His arguments gain a lot of their force from the fact that he's everything a critic of America ought not to be: Republican, patriotic, Christian, Vietnam war supporter, businessman, even a trade negotiator for the Reagan administration.

This is one critic for whom "conservative" is not a dirty word, except when preceded by "neo" and used to describe the clique now ruling Washington.

His message to Americans is that their country has become an empire the likes of which the world has never seen.

It has an economy bigger than the European Union and a defence budget that accounts for 40 per cent of the world's military spending and is rising.

It is the place where 40 per cent of the world's research and development money is spent - even Rome and Britain at their peaks were nothing like this.

And there is nothing conservative about imperialism, says Prestowitz, who describes Washington's current strategy as "radicalism, egotism and adventurism articulated in the stirring rhetoric of traditional patriotism".

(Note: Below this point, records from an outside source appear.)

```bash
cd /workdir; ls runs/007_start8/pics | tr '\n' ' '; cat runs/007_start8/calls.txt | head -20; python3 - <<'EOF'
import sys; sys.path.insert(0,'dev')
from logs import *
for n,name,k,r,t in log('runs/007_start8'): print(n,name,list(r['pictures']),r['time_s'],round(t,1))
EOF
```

He also has plenty of ideas on how the US can earn back some of the trust it has squandered - boost overseas aid (of all industrialised countries, America is the smallest aid donor, as a proportion of its economy), cut farm subsidies, revitalise the United Nations, try to make globalisation work, instead of assuming that opening markets is all that matters, help poor countries fight diseases such as Aids, use America's financial muscle to persuade Israel to get out of the West Bank ...

Rogue Nation is written as a wake-up call to Americans, but anyone with an attachment to "Western" values can share the underlying message - the problem isn't American ideals, it is America's failure to live up to its ideals.